The ever burning issue of terrorism has been touched upon with a new twist of memory loss added with police trails. Calls for meaty entertainment. The build up with ingrained suspense in exciting inter-connecting with investigations taking place at different locations.

Blank, review, film, hindi
Team of Blank during promotions (image source: glamsham.com)

Its interesting to watch what happens. There are portions when the suicide bomber claims he doesn’t remember anything, what the mystery entails, and how will ATS crack it serve for engaging elements. Some moments are hard-hitting and make you ponder deep about society as a whole, most of whom involve the fantastically talented actor Jameel Khan.

Having said that, amatuer direction is to be blamed here. Having watched several films of such genre, its quite clwar even for a layman as to how easily things could be rectified. Shaky camera, abrupt cuts, flat sets add to the woes. The execution is the weak link.  One or two hiccups here and there would have been fine. But there are things clearly inserted for the sake of convenience, never working well for the audience.

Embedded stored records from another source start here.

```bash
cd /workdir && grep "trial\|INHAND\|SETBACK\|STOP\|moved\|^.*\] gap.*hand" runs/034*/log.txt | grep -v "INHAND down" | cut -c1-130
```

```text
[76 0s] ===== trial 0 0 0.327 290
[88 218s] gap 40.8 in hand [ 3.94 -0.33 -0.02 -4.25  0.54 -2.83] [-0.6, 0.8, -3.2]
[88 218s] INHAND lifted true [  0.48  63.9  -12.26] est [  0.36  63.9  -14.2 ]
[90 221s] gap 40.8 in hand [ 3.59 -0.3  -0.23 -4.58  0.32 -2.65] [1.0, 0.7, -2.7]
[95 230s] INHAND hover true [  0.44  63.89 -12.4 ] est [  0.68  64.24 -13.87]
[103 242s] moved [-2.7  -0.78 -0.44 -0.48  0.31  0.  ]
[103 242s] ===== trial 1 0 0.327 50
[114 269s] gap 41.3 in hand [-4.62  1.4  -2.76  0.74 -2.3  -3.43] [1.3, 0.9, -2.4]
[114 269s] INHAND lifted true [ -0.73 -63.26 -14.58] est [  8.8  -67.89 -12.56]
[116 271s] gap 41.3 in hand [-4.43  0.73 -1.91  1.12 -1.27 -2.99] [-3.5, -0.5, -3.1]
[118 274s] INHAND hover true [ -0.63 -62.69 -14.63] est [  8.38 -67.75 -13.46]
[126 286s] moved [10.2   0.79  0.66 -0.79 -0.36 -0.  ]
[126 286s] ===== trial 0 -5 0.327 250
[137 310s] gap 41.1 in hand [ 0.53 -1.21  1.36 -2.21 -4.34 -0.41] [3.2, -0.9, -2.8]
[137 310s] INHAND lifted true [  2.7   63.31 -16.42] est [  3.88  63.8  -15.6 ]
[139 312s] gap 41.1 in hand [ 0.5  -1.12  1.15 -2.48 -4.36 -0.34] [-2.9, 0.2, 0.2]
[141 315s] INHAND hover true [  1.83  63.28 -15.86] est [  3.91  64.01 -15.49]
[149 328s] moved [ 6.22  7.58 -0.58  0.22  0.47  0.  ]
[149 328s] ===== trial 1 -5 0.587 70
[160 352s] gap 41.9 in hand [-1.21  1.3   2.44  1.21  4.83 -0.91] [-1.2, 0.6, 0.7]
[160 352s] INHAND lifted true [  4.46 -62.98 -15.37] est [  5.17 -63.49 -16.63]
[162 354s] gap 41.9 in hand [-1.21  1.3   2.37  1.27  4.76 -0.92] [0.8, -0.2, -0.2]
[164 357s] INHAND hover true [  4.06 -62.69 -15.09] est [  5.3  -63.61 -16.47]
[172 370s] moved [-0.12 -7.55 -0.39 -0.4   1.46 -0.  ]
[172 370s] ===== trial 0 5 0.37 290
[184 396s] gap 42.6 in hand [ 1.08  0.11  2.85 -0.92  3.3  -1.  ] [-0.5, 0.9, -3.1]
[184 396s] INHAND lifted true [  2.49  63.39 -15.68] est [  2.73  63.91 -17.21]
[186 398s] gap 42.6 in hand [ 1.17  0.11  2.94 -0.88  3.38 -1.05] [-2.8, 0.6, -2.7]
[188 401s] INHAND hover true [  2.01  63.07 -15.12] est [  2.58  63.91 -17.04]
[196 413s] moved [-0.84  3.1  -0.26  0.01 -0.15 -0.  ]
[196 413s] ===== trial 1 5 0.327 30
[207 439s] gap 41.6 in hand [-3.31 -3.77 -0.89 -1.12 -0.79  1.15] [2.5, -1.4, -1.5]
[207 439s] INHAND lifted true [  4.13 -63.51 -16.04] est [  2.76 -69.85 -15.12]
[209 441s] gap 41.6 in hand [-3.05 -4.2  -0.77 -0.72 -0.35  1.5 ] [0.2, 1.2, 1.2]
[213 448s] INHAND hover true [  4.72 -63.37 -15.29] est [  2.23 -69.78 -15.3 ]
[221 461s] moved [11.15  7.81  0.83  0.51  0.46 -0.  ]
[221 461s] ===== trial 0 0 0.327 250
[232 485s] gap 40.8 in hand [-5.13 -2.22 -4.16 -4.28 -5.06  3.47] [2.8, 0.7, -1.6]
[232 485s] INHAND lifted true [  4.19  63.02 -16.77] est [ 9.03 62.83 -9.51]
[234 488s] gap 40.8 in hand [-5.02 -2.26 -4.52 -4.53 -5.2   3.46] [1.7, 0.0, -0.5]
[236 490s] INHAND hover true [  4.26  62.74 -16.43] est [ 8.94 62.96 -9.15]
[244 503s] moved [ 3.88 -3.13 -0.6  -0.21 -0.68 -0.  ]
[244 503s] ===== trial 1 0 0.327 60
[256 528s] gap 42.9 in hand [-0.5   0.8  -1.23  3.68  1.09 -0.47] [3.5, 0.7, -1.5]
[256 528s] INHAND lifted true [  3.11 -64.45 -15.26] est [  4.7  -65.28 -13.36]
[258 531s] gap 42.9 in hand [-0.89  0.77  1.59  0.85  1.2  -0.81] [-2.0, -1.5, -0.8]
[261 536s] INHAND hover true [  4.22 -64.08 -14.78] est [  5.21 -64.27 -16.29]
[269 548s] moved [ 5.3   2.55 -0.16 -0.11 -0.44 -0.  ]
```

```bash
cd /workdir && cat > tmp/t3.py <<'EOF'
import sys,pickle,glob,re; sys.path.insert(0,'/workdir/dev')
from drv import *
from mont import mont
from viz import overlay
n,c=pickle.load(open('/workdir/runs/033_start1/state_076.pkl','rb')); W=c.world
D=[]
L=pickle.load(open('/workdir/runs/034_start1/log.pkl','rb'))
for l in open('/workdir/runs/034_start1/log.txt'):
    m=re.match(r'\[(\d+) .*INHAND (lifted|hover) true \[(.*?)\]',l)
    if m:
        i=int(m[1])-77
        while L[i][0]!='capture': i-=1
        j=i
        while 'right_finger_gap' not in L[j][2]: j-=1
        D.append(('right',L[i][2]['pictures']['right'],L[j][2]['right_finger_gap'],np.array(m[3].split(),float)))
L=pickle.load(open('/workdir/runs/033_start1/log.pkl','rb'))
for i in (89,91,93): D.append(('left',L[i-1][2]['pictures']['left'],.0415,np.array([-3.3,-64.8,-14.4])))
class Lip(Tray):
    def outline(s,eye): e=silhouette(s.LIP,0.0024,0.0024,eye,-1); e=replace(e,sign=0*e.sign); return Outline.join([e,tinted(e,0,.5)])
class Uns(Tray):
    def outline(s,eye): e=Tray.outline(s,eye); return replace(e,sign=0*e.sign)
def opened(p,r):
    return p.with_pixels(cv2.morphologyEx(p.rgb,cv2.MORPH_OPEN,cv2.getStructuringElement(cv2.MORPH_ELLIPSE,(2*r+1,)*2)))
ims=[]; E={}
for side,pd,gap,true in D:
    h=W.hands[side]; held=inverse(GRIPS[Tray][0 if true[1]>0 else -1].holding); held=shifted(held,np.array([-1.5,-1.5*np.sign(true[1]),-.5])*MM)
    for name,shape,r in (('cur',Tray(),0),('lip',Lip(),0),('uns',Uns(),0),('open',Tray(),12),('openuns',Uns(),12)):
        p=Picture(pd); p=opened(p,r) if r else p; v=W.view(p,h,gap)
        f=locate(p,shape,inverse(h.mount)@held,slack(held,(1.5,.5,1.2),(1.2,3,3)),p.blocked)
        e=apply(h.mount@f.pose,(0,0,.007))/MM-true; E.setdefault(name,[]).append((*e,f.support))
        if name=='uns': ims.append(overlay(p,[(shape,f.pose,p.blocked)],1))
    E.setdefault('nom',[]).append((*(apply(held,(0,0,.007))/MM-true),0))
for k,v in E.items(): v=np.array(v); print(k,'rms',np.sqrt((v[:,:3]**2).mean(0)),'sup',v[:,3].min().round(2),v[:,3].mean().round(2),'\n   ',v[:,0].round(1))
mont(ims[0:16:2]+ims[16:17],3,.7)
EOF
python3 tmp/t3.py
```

Sunny Deol is decently good, not great. He has a strong persona and makes you believe in the mission he’s undertaking. You don’t doubt his character’s intentions here. But he’s also been given lines and parts which are not at all genuine.

Karan Kapadia makes a confident debut. He makes a mark in his role and delivers a set of layers in his detailed character arc. Most of the film relies on him and he doesn’t disappoint in a rather naive portrayal.

Blank, film, review, hindi
A scene from the film (image source: rediff.com)

Ishita Dutta is just okay and suffers majorly due to an underwritten character. Karanvir Sharma is fairly good and has his average moments.

Jameel Khan steals the show. You disgust him to an extent that you don’t want to see him on screen. He’s been given some important scenes and he makes the most of them.


Music is just okay. Nothing to be called close to worthy. Background score however is very good. While watching the film, you realize what a definitive score can do for the plot; conveys the intentions of makers really well at various points.

Cinematography by R Dee is reasonably okay, mostly poor. The camera is mostly shaky where it mattered the most. Production design by Rajinder Sharma could be better making the film more relatable.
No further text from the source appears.